University of Chicago Nurses Narrowly Avert Strike, Claim Victory Against Hospital
Miriam Shestack
Early Tuesday, National Nurses United (NNU) announced that its 1,500 members at the University of Chicago Medical Center (UCMC) would not go on strike as planned. The union called for a one-day strike set for April 30, following nearly eight months of negotiations and a strike authorization vote on January 29, when 95% of membership voted in favor of authorizing a strike; now, the union is claiming victory in its negotiations with the medical center.
Jan Rodolfo, lead negotiator and Midwest Director of NNU has stated that she “feels wonderful about the outcome, as do nurses. … We accomplished many of our objectives” in negotiations.
The hospital had stated that the key issue at stake in negotiations was the union’s demand for more money on top of the yearly raises offered by the hospital. The union, however, insisted that they were fighting against a dramatic increase in healthcare premiums for nurses and focusing on staffing and scheduling issues that directly impact the quality of patient care.
As part of these staffing-related demands, the union also asked to set a fixed maximum number of patients that can be assigned to each nurse and increase the number of additional patient care support nurses. Nurses around the country have been raising concerns about what they often claim are inadequate staffing hospitals for decades. California is the only state with legally mandated nurse-to-patient ratios, which came into law in 2004; some studies have shown that lower patient-to-nurse ratios are linked to fewer patient deaths and improved quality of health. In cases where nurses’ workloads are in line with California-mandated ratios, nurses’ burnout and job dissatisfaction are lower, and nurses report consistently better quality of care.

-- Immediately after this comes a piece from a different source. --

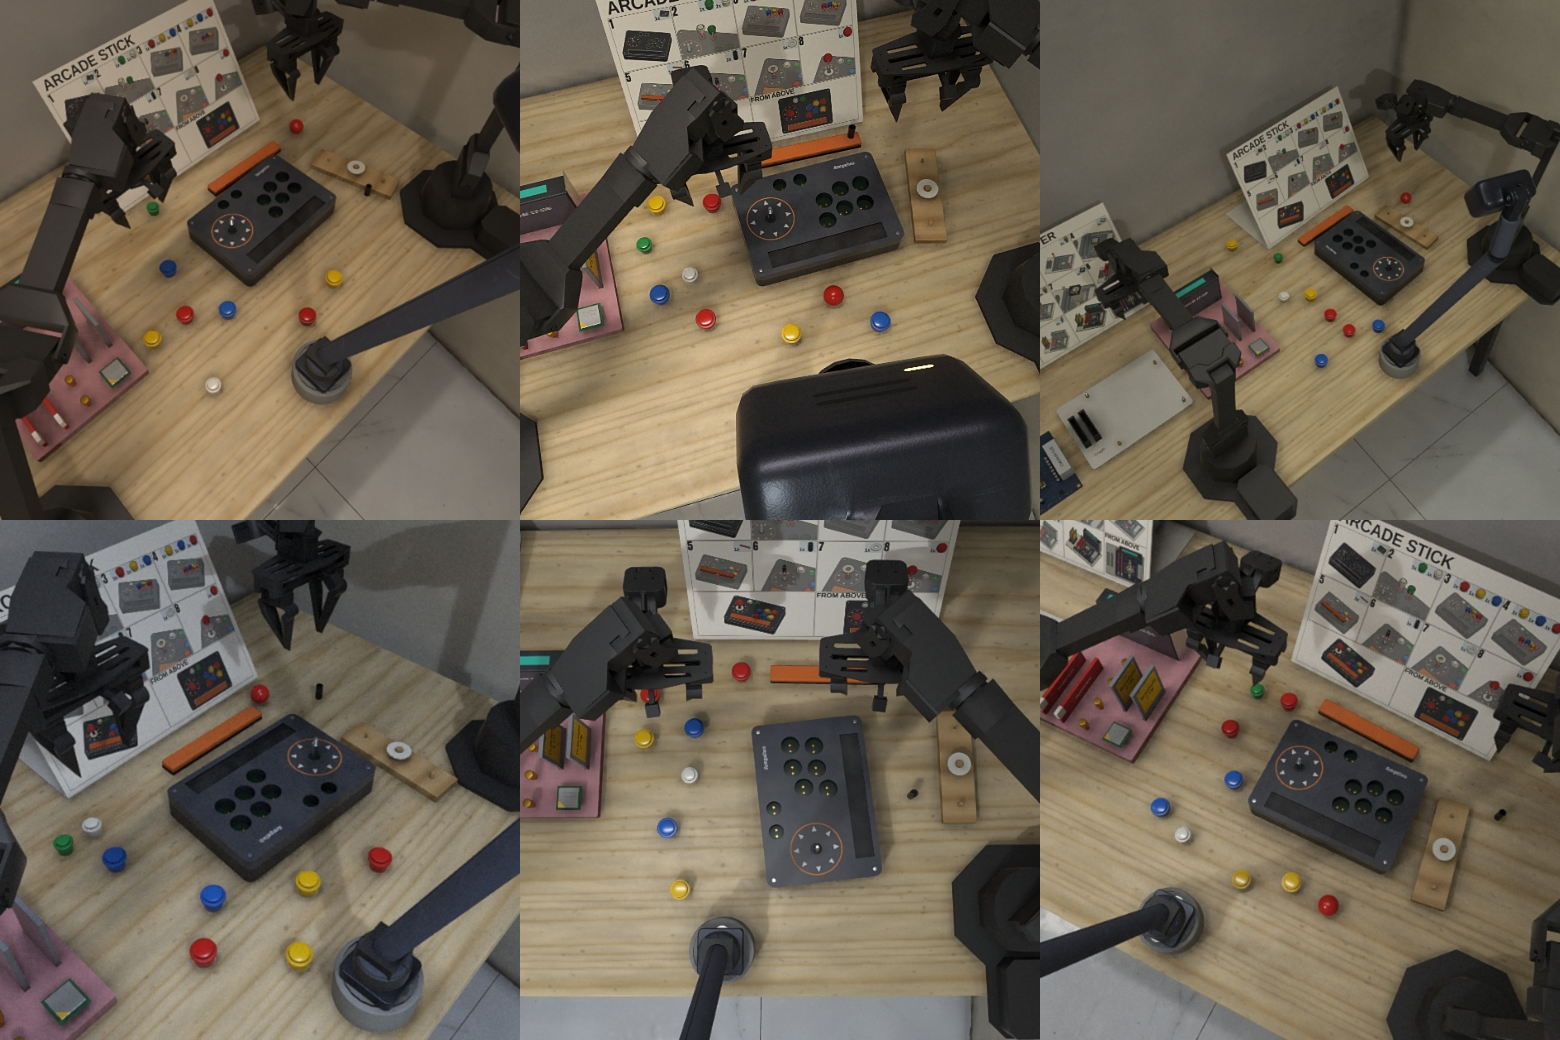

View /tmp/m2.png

NNU members in Washington, D.C., on strike last year. (NNU / Flickr)
The agreement reached on Tuesday did not include mandatory nurse-to-patient ratios in the UCMC, but the union stated that they were able to reduce patient assignments for some nurses and gained additional support nurses. The UCMC declined to comment on nurse-to-patient ratios in the hospital.
Rodolfo further indicated that use of rotating shifts, a key issue for the nurses in bargaining, will end, representing “a major improvement in patient safety.” Rodolfo explained that prior to these developments, about 40 percent of UCMC nurses could be required to work both day and night shifts within a given six-week period, and could even be required to do so within the same week. This practice, she says, “results in people getting very behind on sleep and making medication errors. Nurses are less likely to catch subtle changes in patients’ condition before it’s too late.” The hospital, Rodolfo claims, was proposing to increase the use of rotating shifts. The UCMC declined to comment on these developments.
Also at stake in negotiations was a hospital proposal that charge nurses, nurses with administrative responsibilities within their unit on top of patient care assignments, be converted to full-time supervisors. The union says that this change would eliminate a position in the bargaining unit; this position was kept within the union.
Rodolfo describes NNU as an “aggressive” union that “does not agree with labor-management partnerships.” “We don’t believe that the hospital and nurses have a unified set of interests,” she says. “Instead of a partnership between the hospital and nurses, we see the partnership as between nurses and patients, versus the hospital that has an economic incentive to cut back services or to cut back care as much as they can in order to make money off of patients.”
The hospital made a point of noting in an online bargaining update that NNU has called more strikes than any other nursing union in the United States.
The NNU strike announcement and subsequent withdrawal come two weeks after the union accused the hospital of bargaining in bad faith. Cindy Loudin, an organizer for NNU, reports an especially hostile environment towards union activity in the UCMC. She says that while it is common for union staff to be kept out of designated “patient care areas,” she was also denied access to nurse break rooms within hospital units, restricting her ability to communicate with union members. The hospital declined to comment on these allegations.
Even so, Rodolfo insists, “We remained willing to negotiate anytime the employer was ready.” In the end, she says, “two long days of bargaining finally paid off.”